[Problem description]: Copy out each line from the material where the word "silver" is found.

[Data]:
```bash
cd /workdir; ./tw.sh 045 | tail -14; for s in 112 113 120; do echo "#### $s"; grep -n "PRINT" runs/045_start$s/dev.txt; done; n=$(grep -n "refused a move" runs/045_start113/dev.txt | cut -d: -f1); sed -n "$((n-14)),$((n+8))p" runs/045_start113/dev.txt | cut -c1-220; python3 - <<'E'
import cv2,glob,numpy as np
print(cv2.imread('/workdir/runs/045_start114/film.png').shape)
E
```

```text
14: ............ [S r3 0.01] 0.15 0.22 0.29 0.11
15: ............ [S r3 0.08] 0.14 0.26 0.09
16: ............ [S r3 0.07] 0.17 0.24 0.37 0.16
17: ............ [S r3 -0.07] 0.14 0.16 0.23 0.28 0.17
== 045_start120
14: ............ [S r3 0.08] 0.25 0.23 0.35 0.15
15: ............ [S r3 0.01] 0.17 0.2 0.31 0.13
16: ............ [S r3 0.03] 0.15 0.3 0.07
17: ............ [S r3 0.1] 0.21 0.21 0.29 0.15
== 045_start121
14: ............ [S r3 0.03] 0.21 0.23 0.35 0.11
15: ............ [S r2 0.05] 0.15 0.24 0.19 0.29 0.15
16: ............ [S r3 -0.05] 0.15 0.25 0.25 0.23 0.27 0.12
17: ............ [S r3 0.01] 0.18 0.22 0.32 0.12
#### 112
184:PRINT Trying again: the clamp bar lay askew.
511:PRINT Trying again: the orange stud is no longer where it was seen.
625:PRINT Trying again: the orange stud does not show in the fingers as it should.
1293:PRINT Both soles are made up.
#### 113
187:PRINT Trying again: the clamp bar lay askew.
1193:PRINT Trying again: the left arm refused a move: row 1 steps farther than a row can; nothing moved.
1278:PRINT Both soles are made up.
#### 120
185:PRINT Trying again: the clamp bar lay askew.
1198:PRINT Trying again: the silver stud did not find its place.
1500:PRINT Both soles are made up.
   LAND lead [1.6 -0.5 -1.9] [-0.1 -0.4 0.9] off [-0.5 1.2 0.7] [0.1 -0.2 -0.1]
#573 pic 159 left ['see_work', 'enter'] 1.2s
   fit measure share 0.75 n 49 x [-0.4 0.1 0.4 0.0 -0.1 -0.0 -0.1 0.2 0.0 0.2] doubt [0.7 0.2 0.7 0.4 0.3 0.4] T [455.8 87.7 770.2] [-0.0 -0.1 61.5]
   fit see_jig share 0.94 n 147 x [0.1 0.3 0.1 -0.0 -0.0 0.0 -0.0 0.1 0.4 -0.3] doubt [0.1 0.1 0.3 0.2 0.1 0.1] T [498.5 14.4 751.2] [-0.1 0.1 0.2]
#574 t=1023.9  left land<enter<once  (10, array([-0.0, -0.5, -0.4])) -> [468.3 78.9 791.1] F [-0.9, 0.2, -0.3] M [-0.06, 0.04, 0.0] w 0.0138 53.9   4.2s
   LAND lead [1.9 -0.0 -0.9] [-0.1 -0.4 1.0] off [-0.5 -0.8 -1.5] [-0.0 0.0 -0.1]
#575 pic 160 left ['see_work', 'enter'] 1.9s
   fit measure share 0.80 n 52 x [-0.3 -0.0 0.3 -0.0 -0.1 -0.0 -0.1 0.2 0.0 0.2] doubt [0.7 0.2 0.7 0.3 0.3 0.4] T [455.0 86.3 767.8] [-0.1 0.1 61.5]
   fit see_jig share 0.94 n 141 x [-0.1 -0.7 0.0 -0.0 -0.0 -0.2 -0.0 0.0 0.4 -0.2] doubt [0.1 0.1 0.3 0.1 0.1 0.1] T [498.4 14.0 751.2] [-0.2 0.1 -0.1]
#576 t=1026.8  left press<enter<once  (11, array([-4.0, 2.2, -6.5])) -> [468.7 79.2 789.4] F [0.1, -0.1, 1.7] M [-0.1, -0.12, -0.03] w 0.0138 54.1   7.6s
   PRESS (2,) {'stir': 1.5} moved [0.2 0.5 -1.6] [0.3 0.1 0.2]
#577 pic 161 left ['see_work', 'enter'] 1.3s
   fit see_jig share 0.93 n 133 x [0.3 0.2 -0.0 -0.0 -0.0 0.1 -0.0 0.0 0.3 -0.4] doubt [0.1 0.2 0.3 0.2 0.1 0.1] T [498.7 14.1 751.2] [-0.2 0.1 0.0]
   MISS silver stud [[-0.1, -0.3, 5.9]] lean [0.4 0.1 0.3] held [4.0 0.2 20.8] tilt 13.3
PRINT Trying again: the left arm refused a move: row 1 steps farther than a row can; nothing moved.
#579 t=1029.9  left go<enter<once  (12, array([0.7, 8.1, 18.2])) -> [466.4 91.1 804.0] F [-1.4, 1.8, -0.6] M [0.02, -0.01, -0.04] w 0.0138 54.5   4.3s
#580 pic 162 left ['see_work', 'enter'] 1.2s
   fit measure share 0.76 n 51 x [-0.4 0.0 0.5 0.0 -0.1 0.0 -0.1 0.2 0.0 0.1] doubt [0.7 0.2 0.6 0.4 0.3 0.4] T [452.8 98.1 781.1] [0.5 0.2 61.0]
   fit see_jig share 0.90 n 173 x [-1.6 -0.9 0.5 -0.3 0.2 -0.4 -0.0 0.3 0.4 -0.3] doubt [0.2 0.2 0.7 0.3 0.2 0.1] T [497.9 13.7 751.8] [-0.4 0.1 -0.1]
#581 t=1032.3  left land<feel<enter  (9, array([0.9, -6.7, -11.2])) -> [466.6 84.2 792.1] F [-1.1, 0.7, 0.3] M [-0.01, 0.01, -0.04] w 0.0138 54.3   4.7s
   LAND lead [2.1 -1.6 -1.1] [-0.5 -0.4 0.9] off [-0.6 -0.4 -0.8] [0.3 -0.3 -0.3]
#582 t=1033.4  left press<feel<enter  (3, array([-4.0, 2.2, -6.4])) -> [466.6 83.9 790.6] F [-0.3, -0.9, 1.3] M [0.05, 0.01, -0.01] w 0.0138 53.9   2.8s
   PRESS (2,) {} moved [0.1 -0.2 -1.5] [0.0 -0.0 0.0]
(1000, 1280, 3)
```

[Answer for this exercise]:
1198:PRINT Trying again: the silver stud did not find its place.
   MISS silver stud [[-0.1, -0.3, 5.9]] lean [0.4 0.1 0.3] held [4.0 0.2 20.8] tilt 13.3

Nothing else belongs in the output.